In Ugresic’s world—and in our own, “People looked like sweaty runners jogging in their life race and toting a burden twice their size. Nothing , nothing went smoothly, nothing could be accomplished without friction and anguish.”
For Ugresic, “doors were often closed.” And yet, she manages to open them for “Ever since I left home, the whole world has become my home.” The title says it all yet simultaneously asks what it all means. Is the world “nobody’s home” or is nobody home in this world? Ugresic’s vision sees it both ways.
Both participant in the cultural diversity she witnesses so sharply and acting as its sometimes amused, often dismayed observer, Ugresic lets her ironic double—or triple—vision take over. As an Eastern European writer, Ugresic’s own Balkanized ethnic identity is leery of “culture…as an identity help-kit, …a blank surface onto which meaning may be inscribed and read.”
NOBODY’s HOME divides into five sections of essays, short and long—she calls them “feuilletons” –written from the early nineties to 2007. Each section asks “who are we?” “where are we going?” Seeming to see her world through female eyes, Ugresic quotes from Virginia Woolf, “As a woman, I have no country. As a woman, I want no country. As a woman, my country is the whole world.” But she deceives us, for her rootless cosmopolitanism—and loneliness—describes us all, women and men.

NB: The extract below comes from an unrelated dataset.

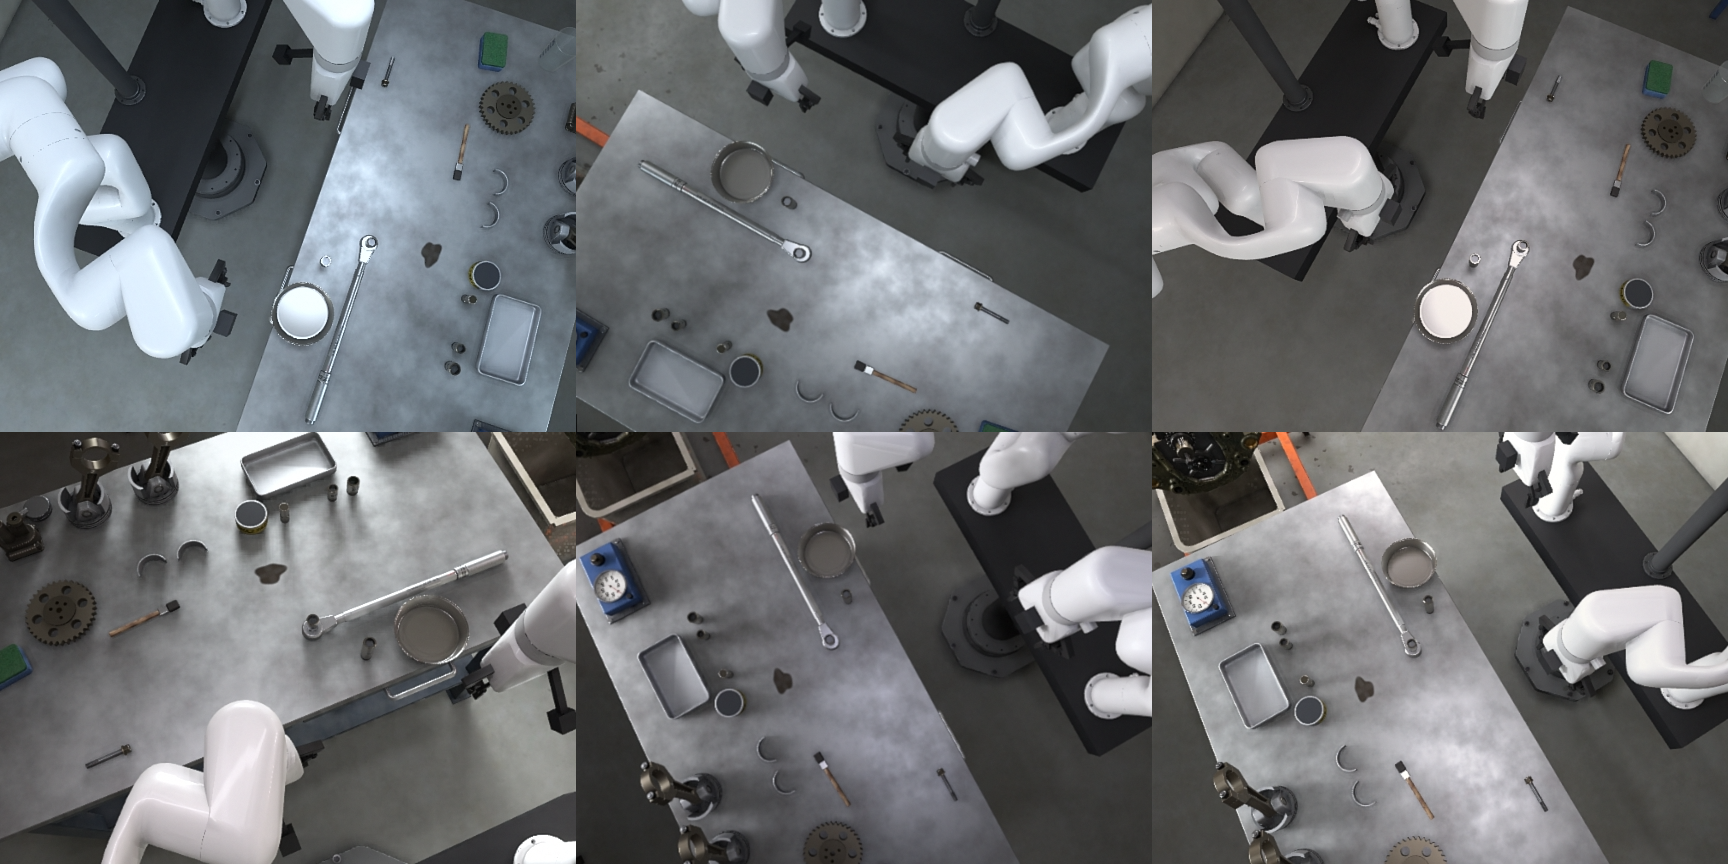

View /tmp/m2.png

Kudos to the Elias-Bursac, the translator, and to the Humanities Project of the newly established University of Rochester’s Open Letter Group for devoting its new press to translations of brilliant, lesser-known novels from the rest of the world. NOBODY’S HOME, the first in this series, is a great harbinger of things to come from Open Letter's editors and translators. Long may it succeed.